I want to find the 10 first Amicable Pair with only use of arrays, loops and conditions but I'm very new to java and programming in general

Question

I think I know how to enter the sum of division into cell on the array but stuck on how to compare between the arrays and print the 10 pairs.

My code so far:

public static void main(String[] args) {
    int sum1=0,sum2=0;
    int[] arr1=new int[67000];
    int[] arr2=new int[67000];
    for(int i =0;i<=10;i++){
        for(int j =1;j<arr1.length;j++){
            for(int k =0;k<j;k++){
                if(j%k==0){
                    sum1+=k;
                }
            }arr1[j]=sum1;
        }
        for(int j =1;j<arr2.length;j++){
            for(int k =0;k<j;k++){
                if(j%k==0){
                    sum2+=k;
                }
            }arr2[j]=sum2;
        }
    }

} 

Answer 1

You are calculating the same values in both the arrays. Just create the array once.

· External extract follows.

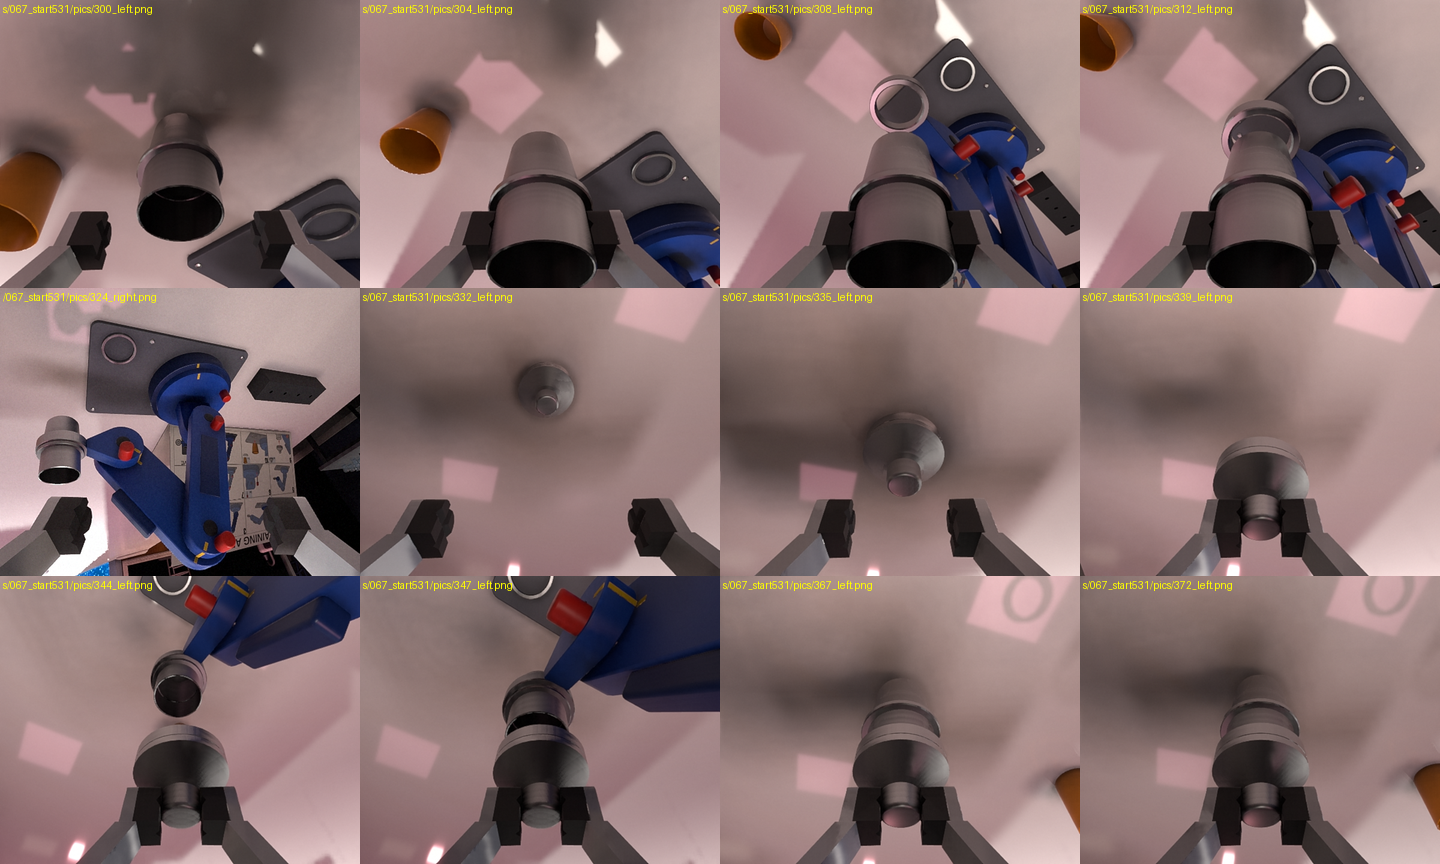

for (int j = 2; j < arr.length; j++) {
    int sum = 0;
    for (int k = 1; k < j; k++) {
        if (j % k == 0) {
            sum += k;
        }
    }
    arr[j] = sum;
}

Now, here, arr[n] is the sum of the proper divisors of a number n .

We can compare the pairs by looping through arr as:

int cnt = 0, first = 2;

while(cnt < 10) {
   int second = arr[first]; 
   if (second >= arr.length) {
        continue;
   }

   if (second > first) {
      if (first == arr[second]) {
          System.out.printf("%d %d\n", first, second);
          cnt++;
      }
   }
   first++;
   if (first >= arr.length) {
        break;
   }
}

The first check is to avoid overrunning the array index, the second > first check is to make sure we only look forward and not rediscover a pair twice.

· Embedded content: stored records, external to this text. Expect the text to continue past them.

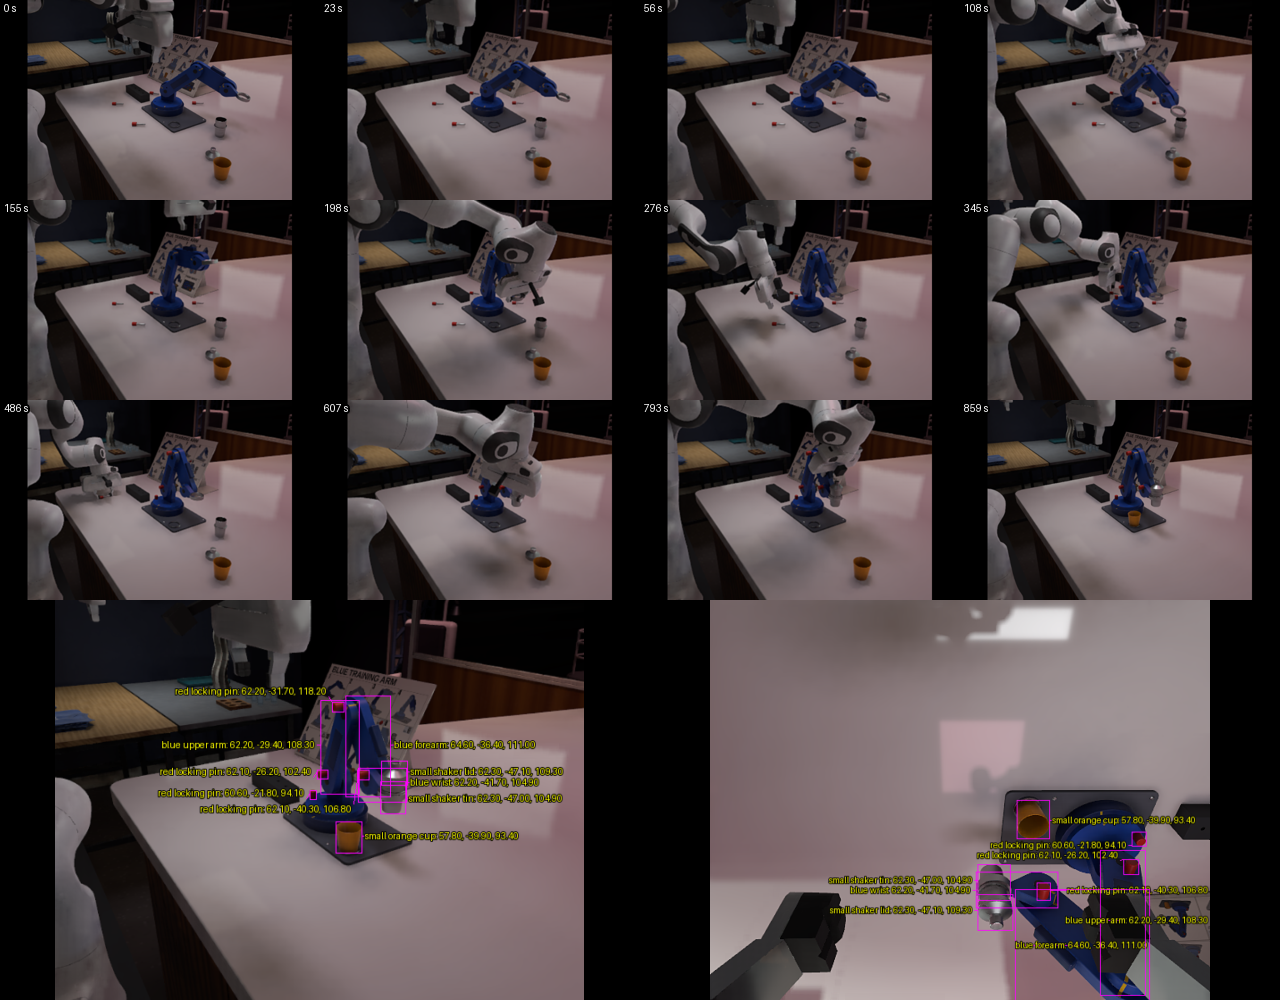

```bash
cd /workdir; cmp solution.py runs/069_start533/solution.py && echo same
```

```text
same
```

And then the main check is first == arr[second] which is what amicable numbers are. What it's saying is that if the sum of divisors of the second number which in fact is the sum of divisors of the first number is the first number itself, then the numbers are amicable pairs.

Side Note: The program could probably be written in other better ways. For example when finding the sum, looping up to the square root of the number in question is enough as the divisors mirror each other.